Fertigungsunterlagen von Junkers aus dem Jahr 1944 dienten den Technikern dabei als Grundlage. Aus den Papieren konnten sie auch Rückschlüsse auf alte Fertigungstechniken ziehen. Zum Teil aber kamen dann neue Werkstoffe, beispielsweise eine leicht veränderte Art Aluminium, zum Einsatz. "Wir standen immer wieder vor einer Frage", sagt Grütjen: "Wie hat der Herr Junkers das damals gemacht?" Um Antworten zu finden, schalteten die Techniker auch Fachleute aus diversen Lufthansa-Labors ein, um beispielsweise Zugfestigkeiten oder Steifigkeiten zu bewerten.

Hinzu kommt: Alles, was die Techniker machten, mussten sie mit dem Luftfahrtbundesamt abstimmen und entsprechende Nachweise vorlegen - etwa darüber, dass heutige Werkstoffe denen von 1936 in nichts nachstehen. Die Aufseher wollen schließlich sichergehen, dass da ein technisch einwandfreies Flugzeug abhebt. Zumal sich unter der gewellten Alu-Haut auch viel moderne Technik verbirgt. Damit sie auch auf großen Flughäfen wie Frankfurt, Wien oder München landen kann, hatten die Lufthansa-Techniker der Maschine schon vor Jahren Geräte für den Instrumentenflug verpasst.
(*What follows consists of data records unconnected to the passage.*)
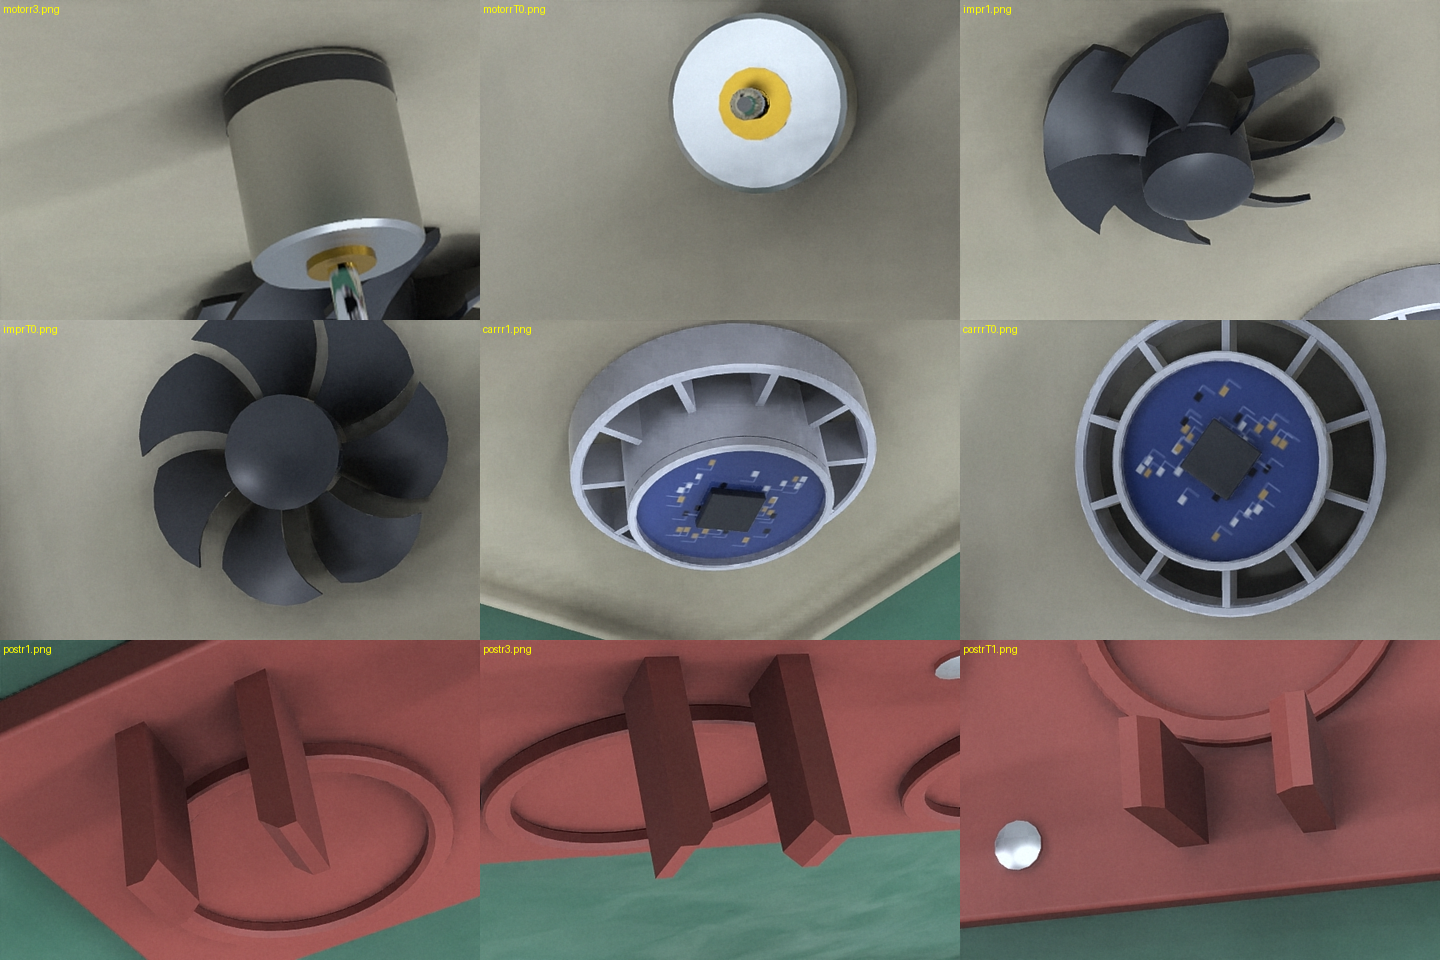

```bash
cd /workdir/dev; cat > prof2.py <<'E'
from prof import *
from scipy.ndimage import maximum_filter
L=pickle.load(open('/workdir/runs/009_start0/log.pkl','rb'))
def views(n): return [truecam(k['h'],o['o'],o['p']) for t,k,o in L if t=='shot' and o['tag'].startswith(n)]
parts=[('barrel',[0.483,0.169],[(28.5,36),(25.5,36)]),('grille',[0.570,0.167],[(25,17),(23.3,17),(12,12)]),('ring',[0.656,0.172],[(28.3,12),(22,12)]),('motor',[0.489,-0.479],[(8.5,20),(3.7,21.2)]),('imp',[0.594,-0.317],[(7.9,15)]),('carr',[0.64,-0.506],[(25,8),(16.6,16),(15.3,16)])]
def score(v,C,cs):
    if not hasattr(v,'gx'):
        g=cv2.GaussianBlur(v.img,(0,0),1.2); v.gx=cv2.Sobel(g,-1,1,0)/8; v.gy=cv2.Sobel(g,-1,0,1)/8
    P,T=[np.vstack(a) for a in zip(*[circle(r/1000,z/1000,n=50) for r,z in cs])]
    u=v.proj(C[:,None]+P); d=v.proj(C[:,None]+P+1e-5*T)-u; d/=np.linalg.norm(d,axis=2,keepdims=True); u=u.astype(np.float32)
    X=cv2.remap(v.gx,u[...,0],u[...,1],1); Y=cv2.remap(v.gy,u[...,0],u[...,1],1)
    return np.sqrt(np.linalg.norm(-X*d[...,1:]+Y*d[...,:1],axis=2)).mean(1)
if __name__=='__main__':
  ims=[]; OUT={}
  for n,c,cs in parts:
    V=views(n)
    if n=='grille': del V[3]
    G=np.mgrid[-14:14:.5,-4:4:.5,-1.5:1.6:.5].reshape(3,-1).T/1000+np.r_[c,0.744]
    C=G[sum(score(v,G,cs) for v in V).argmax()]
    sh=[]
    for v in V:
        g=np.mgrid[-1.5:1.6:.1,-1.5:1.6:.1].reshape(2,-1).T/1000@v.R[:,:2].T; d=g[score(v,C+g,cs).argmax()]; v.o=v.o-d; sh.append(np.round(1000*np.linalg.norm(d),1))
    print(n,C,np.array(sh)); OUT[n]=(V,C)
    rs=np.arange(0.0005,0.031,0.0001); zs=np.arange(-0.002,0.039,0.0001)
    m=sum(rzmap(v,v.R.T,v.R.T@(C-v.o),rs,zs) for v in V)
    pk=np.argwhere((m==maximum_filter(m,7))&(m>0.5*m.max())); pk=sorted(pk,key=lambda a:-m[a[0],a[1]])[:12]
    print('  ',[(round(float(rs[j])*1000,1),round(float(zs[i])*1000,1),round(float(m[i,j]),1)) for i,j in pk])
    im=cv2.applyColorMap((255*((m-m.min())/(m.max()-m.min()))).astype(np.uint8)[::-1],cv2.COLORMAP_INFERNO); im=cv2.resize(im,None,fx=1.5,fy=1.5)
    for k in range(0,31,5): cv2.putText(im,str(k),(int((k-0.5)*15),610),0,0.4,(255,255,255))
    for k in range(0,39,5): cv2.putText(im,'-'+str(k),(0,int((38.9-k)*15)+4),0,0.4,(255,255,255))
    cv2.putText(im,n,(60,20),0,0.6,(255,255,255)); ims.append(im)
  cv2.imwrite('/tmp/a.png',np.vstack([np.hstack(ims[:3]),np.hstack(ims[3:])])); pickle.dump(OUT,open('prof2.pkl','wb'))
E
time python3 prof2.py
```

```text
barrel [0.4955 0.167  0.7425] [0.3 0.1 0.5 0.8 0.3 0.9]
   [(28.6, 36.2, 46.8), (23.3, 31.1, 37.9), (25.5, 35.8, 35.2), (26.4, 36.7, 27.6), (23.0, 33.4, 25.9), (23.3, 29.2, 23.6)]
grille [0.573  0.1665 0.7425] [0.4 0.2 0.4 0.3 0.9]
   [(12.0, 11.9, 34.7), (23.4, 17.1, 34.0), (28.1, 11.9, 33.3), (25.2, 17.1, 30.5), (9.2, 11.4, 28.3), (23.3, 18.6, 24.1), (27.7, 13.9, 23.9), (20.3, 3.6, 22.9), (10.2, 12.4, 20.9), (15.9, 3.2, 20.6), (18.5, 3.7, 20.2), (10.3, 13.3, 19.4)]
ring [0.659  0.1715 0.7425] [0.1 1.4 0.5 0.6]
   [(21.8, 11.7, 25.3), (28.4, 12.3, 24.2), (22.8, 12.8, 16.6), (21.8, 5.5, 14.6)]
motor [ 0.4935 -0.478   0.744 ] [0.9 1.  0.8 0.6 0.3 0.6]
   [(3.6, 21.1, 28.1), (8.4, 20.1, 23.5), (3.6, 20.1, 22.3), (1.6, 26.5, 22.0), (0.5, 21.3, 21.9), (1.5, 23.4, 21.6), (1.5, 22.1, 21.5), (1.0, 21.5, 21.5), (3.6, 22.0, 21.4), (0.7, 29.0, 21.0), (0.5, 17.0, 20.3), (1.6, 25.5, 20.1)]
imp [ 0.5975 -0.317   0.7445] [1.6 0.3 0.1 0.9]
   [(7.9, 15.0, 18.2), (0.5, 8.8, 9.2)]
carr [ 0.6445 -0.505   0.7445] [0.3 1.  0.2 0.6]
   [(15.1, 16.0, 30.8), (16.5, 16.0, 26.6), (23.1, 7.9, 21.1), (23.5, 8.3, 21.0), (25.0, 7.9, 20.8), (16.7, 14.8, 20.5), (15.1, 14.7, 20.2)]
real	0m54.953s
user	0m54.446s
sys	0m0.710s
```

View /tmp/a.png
"Tante Ju" soll ihren 100. Geburtstag im Flug erleben

Zudem verfügt die Junkers unter anderem über GPS-Navigation, Gewitter-Erkennung, ein Gerät zur Warnung vor Segelfliegern sowie einen Sender, der es den Vorfeldlotsen etwa in Wien erlaubt, das Flugzeug auf dem Bodenradar zu verfolgen. "Alles in allem ist die Ausstattung der eines modernen Passagierflugzeugs ebenbürtig", sagt Grütjen. Das zeigt auch ein Blick ins Cockpit: Dort dominieren nur scheinbar die Rundinstrumente aus der Anfangszeit der Verkehrsfliegerei. Tatsächlich sind viele Anzeigen digital; sie gaukeln die alte Optik nur vor.

Mehr als eine Million Euro flossen in die Überholung des Flugzeugs, 400 000 Euro schoss der Bund aus Denkmalschutzmitteln zu. Schließlich steht die alte Tante seit 2015 unter besonderem Schutz: Laut Lufthansa-Stiftung wurde es als erstes Passagierflugzeug der Welt als fliegendes Denkmal anerkannt. Die Maschine stehe "wie kaum ein anderes Flugzeug für die deutsche Luftfahrtgeschichte", sagt Hamburgs Kulturstaatsrat Carsten Brosda. "Die Tante Ju ist nicht irgendein Flugzeug", meint auch Matthias Panten, Technischer Betriebsleiter der Lufthansa-Stiftung. Er ist sich sicher: Nach der Behandlung auf der Intensivstation wird die betagte Dame ihren 100. Geburtstag "im Fluge" erleben.